Publié le 1 sept. 2022 à 12:04
Voilà qui risque fort d’alimenter le débat sur la taxation des « superprofits ». Les rachats d’actions, l’autre manière avec les dividendes de rendre de l’argent aux actionnaires (en soutenant indirectement les cours), n’ont jamais eu autant la cote en France : ils ont atteint près de 15 milliards d’euros au sein du SBF 120 au premier semestre, contre 5,6 milliards l’an passé, d’après les données de Natixis. Un nouveau record a été battu chaque mois depuis le début de l’année (à l’exception de juillet).
« C’est une situation exceptionnelle, on a quasiment réalisé l’équivalent d’une année complète en un semestre », se réjouit Cédric Richard de Natixis, dont l’équipe a réalisé 22 opérations depuis le début de l’année. A ce titre, 2022 s’inscrit déjà comme une année exceptionnelle pour les rachats d’actions français, dépassant tous les records annuels à l’exception de 2021. Il faut dire que l’année dernière avait été hors norme avec 28,7 milliards d’euros de rachats d’actions, soit près de deux fois plus que le précédent record de 14,9 milliards en 2016.
Des rachats multipliés par 3 en un an
La tendance est la même sur l’ensemble du Vieux Continent. Les grandes entreprises européennes ont consacré 70 milliards d’euros à des programmes de rachats d’actions au premier semestre, selon les données compilées par BNP Paribas Exane auprès de 320 sociétés cotées. C’est plus de trois fois plus qu’au cours de la même période l’an dernier, et quasiment équivalent à l’ensemble de l’année passée (74,6 milliards).
Ces rachats d’actions gargantuesques viennent s’ajouter à des dividendes record. Les versements aux actionnaires sont en effet la conséquence directe de résultats exceptionnels. Des profits record ont été engrangés par les entreprises en 2021 et au premier semestre 2022. Trois secteurs cycliques, largement portés par la reprise mondiale post-Covid, ont concentré 57 % des rachats d’actions européens : énergie, matières premières et secteur financier.
TotalEnergies a notamment réalisé près de 3 milliards d’euros de rachats d’actions au premier semestre. Elle a été la société française la plus active devant ArcelorMittal (1,8 milliard), Axa (1,6 milliard) et LVMH (1 milliard). Au niveau européen, le britannique Shell arrive largement en tête avec 8,3 milliards d’euros, devant BP (3,7 milliards), le néerlandais ASML (3,3 milliards) et l’allemand Linde (3,1 milliards).
Des profits record
Il faut dire que jusqu’ici, pour les grandes entreprises cotées, tout va bien. Elles ont pu largement répercuter la hausse des coûts de production à leurs clients. Après avoir été confrontées pendant des années à un environnement déflationniste qui rendait toute hausse des prix difficile, elles en ont même souvent profité pour améliorer leurs marges. En moyenne en France, celles des entreprises du CAC 40 ont continué à progresser au premier semestre. Mais le seuil de douleur approche alors que les coûts, comme l’énergie ou les salaires, continuent de grimper. Et que les nouvelles hausses de prix risquent de plus en plus d’être contre-productives et de détruire de la demande.

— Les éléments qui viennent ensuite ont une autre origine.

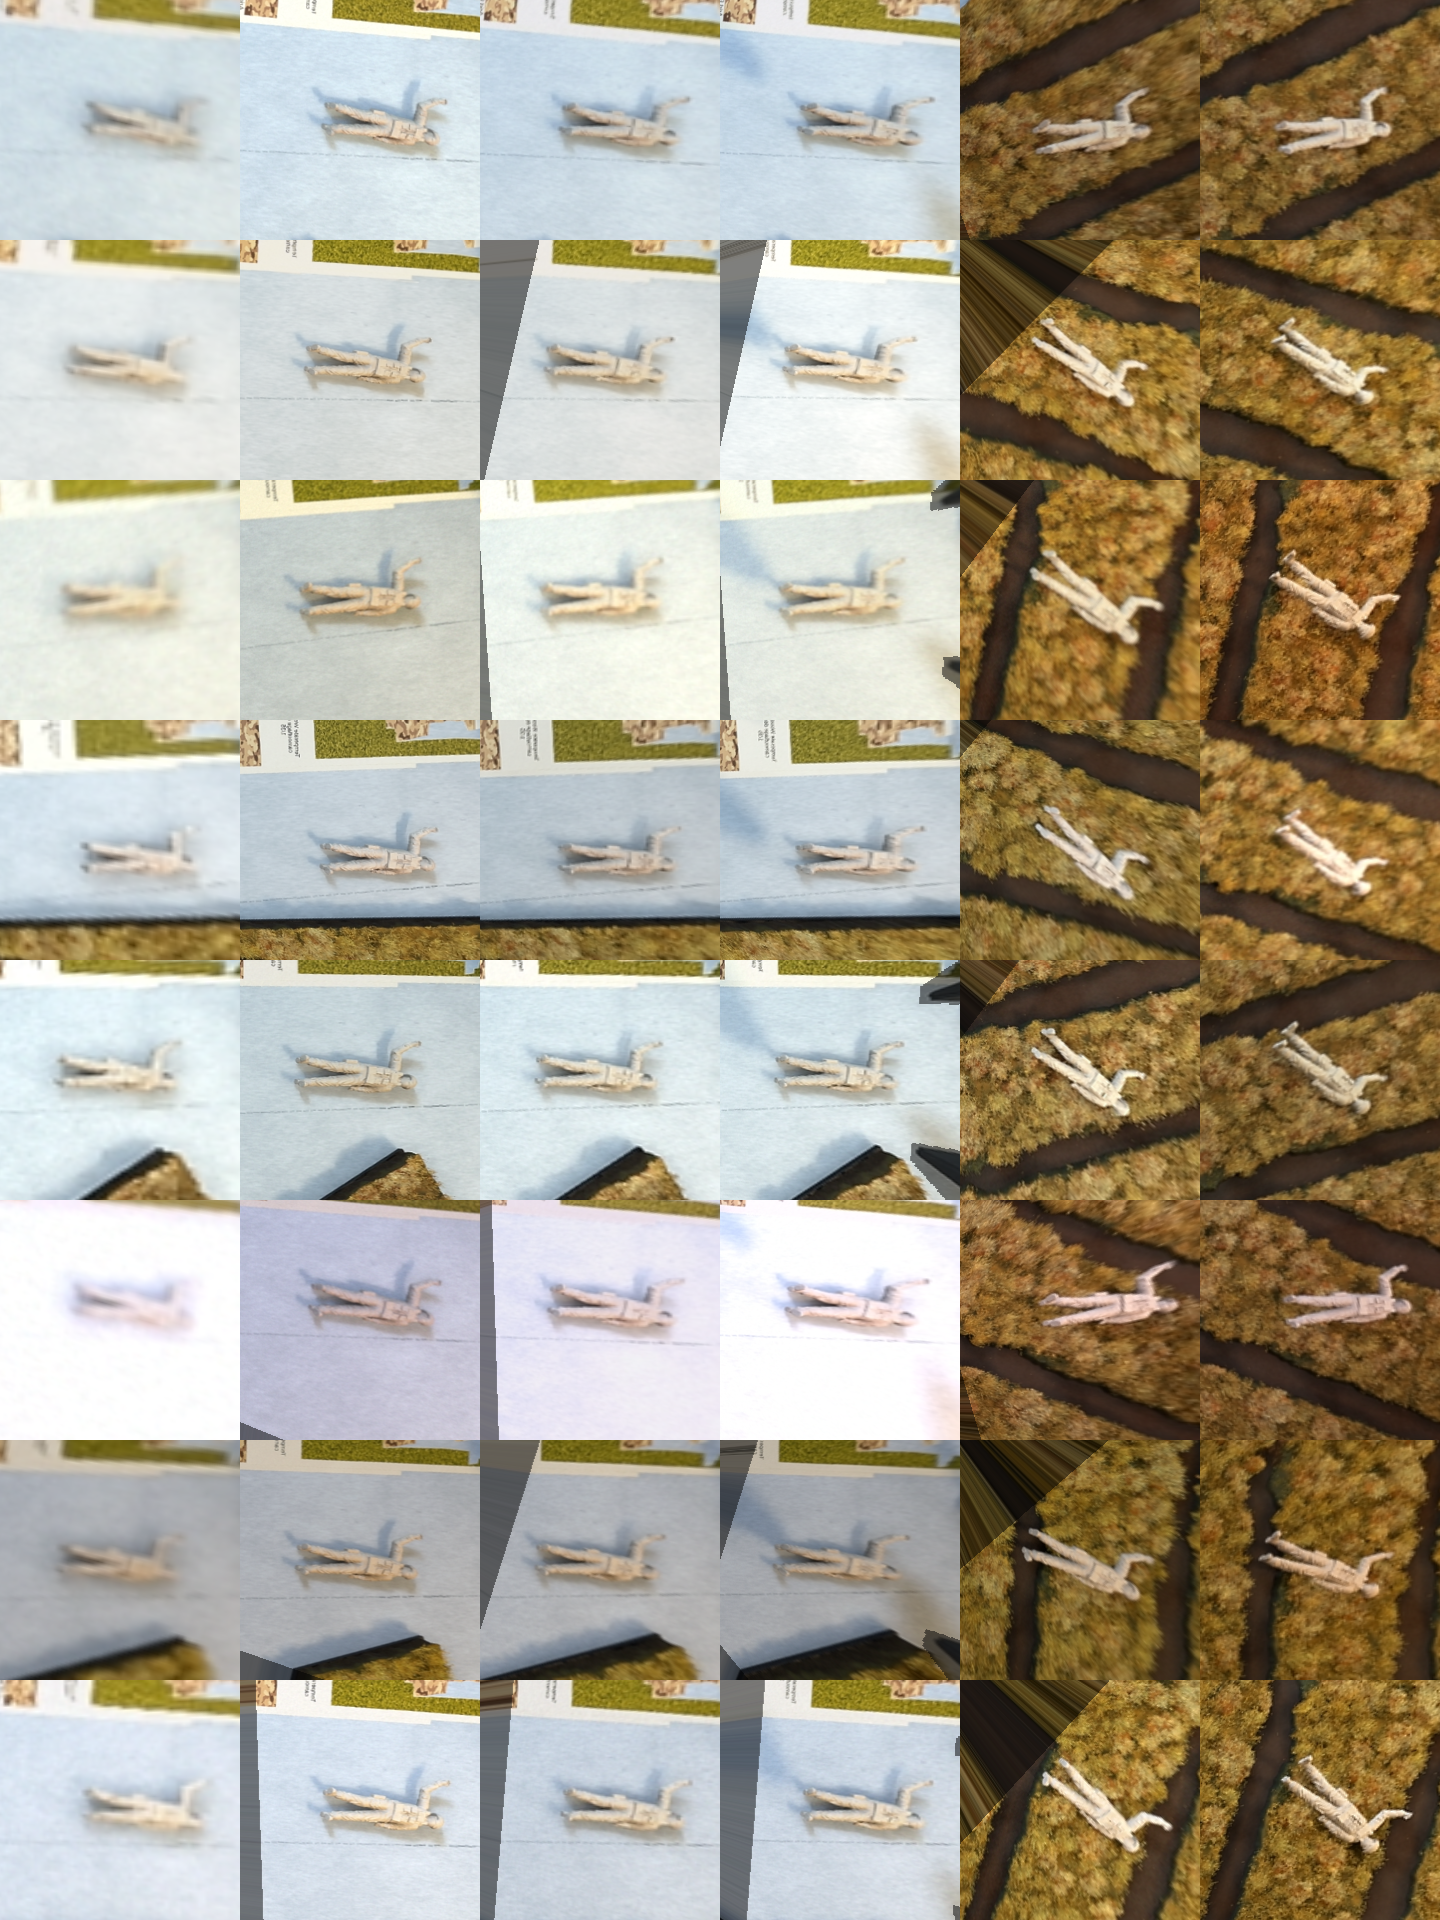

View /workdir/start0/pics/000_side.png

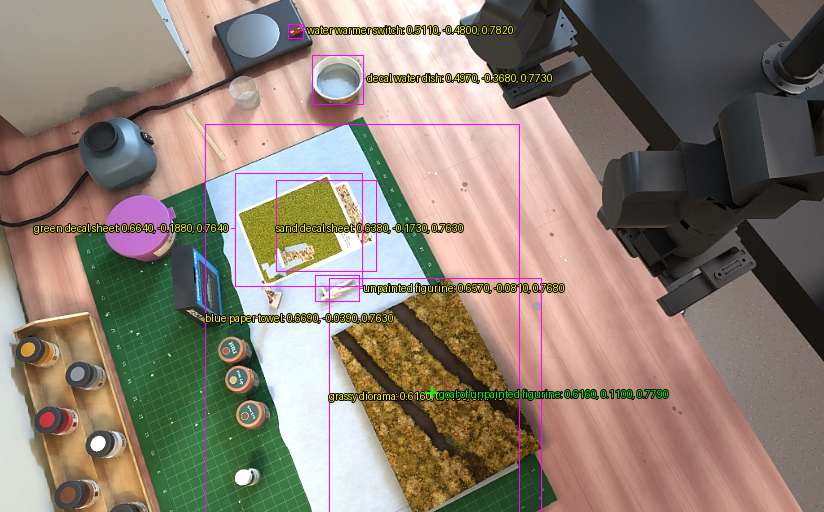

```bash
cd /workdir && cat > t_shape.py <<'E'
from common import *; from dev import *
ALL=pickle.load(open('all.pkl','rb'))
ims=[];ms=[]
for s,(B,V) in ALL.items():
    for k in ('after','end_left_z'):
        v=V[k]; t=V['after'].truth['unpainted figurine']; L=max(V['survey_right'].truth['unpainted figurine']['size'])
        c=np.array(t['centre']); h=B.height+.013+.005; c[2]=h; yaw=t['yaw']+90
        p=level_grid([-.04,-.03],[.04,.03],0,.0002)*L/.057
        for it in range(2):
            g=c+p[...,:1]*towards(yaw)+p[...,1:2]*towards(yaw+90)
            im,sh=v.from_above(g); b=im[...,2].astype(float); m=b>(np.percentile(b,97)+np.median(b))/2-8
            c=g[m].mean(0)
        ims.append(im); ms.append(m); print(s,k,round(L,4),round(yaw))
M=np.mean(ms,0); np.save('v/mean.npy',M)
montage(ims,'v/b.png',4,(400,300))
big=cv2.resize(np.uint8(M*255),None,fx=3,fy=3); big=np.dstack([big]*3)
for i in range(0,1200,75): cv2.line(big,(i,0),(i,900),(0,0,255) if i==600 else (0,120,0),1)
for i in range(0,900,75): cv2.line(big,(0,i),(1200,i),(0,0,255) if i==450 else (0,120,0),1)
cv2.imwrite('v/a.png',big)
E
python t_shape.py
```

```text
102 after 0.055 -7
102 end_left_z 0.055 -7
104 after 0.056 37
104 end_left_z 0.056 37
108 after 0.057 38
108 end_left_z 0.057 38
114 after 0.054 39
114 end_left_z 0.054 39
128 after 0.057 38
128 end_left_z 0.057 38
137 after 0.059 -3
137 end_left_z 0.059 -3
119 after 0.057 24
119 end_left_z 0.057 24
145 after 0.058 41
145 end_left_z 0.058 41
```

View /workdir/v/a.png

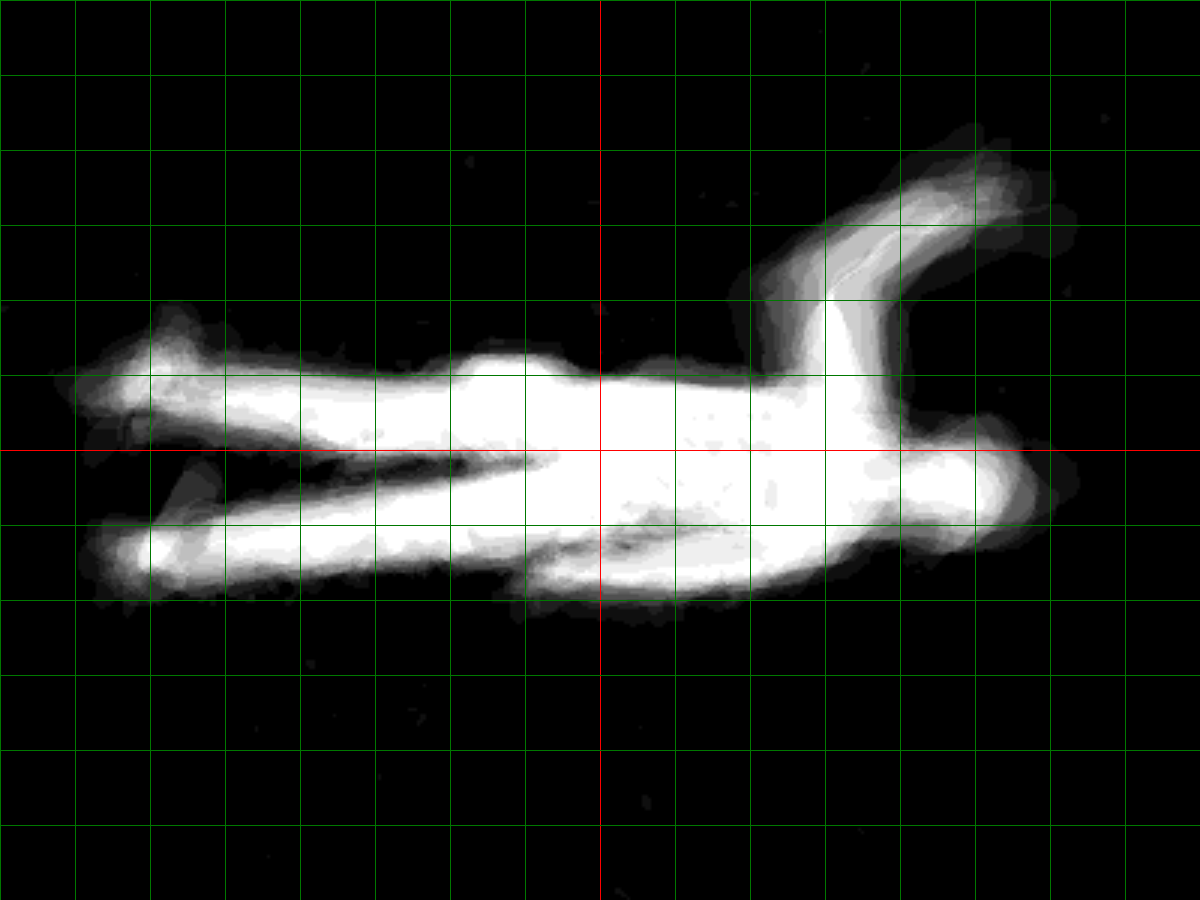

Pourquoi se montrer aussi généreux avec les actionnaires alors que l’horizon s’assombrit ? « Les politiques de retour aux actionnaires sont mûrement réfléchies », assure Cédric Richard. Les rachats d’actions offrent une flexibilité importante au management qui peut décider de les interrompre à tout moment, contrairement aux dividendes que les actionnaires s’attendent à voir reconduits d’une année sur l’autre.
Dégradation macroéconomique
La fin d’année permettra-t-elle de dépasser le record de 2021 ? Si une récession devait frapper le Vieux Continent, les profits en souffriraient inévitablement. Mais en l’absence de forte dégradation macroéconomique , un nouveau record reste à portée de main.
En France, Axa a notamment annoncé un nouveau programme de 1 milliard d’euros début août, et TotalEnergies a évoqué fin juillet une enveloppe de 2 milliards de dollars par trimestre tant que les prix du pétrole resteront élevés. « Pour les investisseurs, cela pourrait être perçu comme un signal rassurant, illustrant la confiance des entreprises dans leurs performances futures », estime Bénédicte Thibaud de BNP Paribas Exane.
Pour espérer faire mieux que l’an dernier, d’autres programmes de grande ampleur seront toutefois nécessaires. A l’image de celui envisagé par BNP Paribas. La banque de la rue d’Antin a évoqué le lancement d’un programme de rachat d’actions de 4 milliards d’euros une fois la cession de sa filiale américaine Bank of the West finalisée. L’opération, annoncée fin 2021, devrait être bouclée cette année, avait alors indiqué la banque française.